Heat stroke is the most serious of the three progressive forms of heat-related injury. Heat stroke is an insidious condition, as it commonly reaches an irreversibly fatal level by the time first aid or emergency measures are available. Heat stroke is a leading global cause of preventable death, in both athletic and non-athletic circumstances.
The heat-related injuries of heat cramps, heat exhaustion, and heat stroke are progressive in nature, in the sense that muscle cramps is the least serious, heat stroke is the most serious, and each injury has common factors in causation, formation, and treatment. Heat stroke can, however, arise without the person necessarily moving through all of the symptoms of the lesser two conditions. When the circumstances are present, heat stroke can present itself without other symptoms.
Heat stroke represents a wholesale failure of the human thermoregulatory system, whereas the symptoms of heat exhaustion and muscle cramping caused by heat cramps might be equated to thermoregulatory equipment breakdowns. Heat stroke is caused in one of two situations: when the body is unable to cool itself due to extreme environmental conditions, or when the body produces excessive amounts of heat.
In the normal function of the body, heat may be dissipated in four separate ways. Conduction is the ability of the body to transfer heat by direct contact with a cooler object. Conduction will account for approximately 2% of heat loss. Convection is the process where body heat is transferred to the air surrounding the body. The humidity of the immediate environment will have an impact on the ability of the air to absorb body heat. If the body temperature is 100°F (38°C), and the surrounding, or ambient, temperature is 105°F (41°C), the body will absorb warmth from the air, and it will not transfer heat. Convection will account for 10% of the heat dissipated by the body in normal circumstances. Radiation is the process where body heat is transferred to the surrounding environment by electromagnetic waves. As with convection, so long as the ambient temperature of the air is less than that of the body, heat will be transferred away from the body. Approximately 65% of the excess body heat is transferred by radiation. Evaporation is the heat transfer process in which liquid perspiration produced on the skin is released into a vapor. In normal circumstances, approximately 30% of the heat from the body is released in this fashion.
The losses of fluid from the body during exertion in hot weather are remarkable in proportion to the size of the body. A 200 lb (98 kg) person exercising at a moderate level in 90°F (32°) temperatures will lose between 30 and 60 oz (1-2 l) of body fluids during every hour of exercise. If the fluids are not properly replaced, the body's initial protective response mechanism to conserve valuable fluid is to reduce its core temperature. This is achieved through restricting the flow of blood to the peripheral parts of the body, particularly the limbs. Ultimately, the body does not have a mechanism with which to carry away the heat, a process that results in a reduced flow of blood to the brain and central nervous system impairment. If unchecked, and body temperatures continue to rise, there will be clear physical impairment of the person, including dizziness, nausea, and an inability to speak coherently. Organ failure and death are inevitable results of untreated heat stroke.

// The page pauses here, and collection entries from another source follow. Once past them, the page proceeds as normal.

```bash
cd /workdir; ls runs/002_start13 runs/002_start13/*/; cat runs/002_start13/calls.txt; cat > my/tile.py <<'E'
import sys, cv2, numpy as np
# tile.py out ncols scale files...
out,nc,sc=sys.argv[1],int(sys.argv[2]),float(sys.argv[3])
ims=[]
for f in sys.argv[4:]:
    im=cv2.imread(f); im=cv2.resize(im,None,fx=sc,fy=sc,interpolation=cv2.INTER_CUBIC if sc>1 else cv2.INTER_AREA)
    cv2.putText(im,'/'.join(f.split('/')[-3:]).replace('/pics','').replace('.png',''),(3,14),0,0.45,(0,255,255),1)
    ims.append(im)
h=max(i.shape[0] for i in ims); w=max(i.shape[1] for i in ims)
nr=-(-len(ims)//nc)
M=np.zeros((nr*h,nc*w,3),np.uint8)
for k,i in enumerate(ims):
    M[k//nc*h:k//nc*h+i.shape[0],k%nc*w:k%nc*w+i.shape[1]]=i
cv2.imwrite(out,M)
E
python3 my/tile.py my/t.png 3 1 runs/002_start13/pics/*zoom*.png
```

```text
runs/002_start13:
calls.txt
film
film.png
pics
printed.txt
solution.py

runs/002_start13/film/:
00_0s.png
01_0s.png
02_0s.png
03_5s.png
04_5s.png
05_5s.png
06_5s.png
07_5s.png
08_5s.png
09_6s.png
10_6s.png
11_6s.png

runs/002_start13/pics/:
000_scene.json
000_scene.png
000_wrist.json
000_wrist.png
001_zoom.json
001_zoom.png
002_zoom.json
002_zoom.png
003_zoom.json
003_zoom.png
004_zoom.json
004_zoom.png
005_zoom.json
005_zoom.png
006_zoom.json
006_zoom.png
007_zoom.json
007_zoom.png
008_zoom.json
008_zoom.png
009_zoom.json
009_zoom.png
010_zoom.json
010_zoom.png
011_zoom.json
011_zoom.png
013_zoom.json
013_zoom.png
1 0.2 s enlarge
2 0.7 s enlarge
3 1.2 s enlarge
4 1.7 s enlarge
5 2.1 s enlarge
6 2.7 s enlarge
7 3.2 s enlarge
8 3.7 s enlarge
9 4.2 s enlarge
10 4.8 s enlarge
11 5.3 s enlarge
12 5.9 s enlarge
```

Sports that present the greatest risk of heat stroke are those played out of doors in warm weather conditions. Soccer, rugby, American football, and distance running are particular examples, as each combines the necessary environment with an activity that places significant stresses on the capabilities of the body, in addition to the dissipation of heat. Cycling can also contribute to the creation of heat stroke, but as the speed of the bicycle creates convection, cycling presents a lesser risk that the field sports.
Medical attention for the athlete that has sustained heat stroke is essential. The preliminary actions will include the immediate removal of the athlete to a cooler environment. Often the administration of intravenous fluids will be required. A gentle lowering of the core temperature of the athlete, combined with the consumption of fluids, is the early objective of treatment. Immersing the athlete in cold water or ice bath is a shocking event for the body in these circumstances and is dangerous. It may take 24 hours or longer to restore the fluid levels of the injured person. The athlete should be restricted from any form of training for a period ranging from four to seven days.
The physical and the neurological function of the athlete should be assessed as a consequence of this serious heat injury, given the risk of both muscle and organ tissue damage.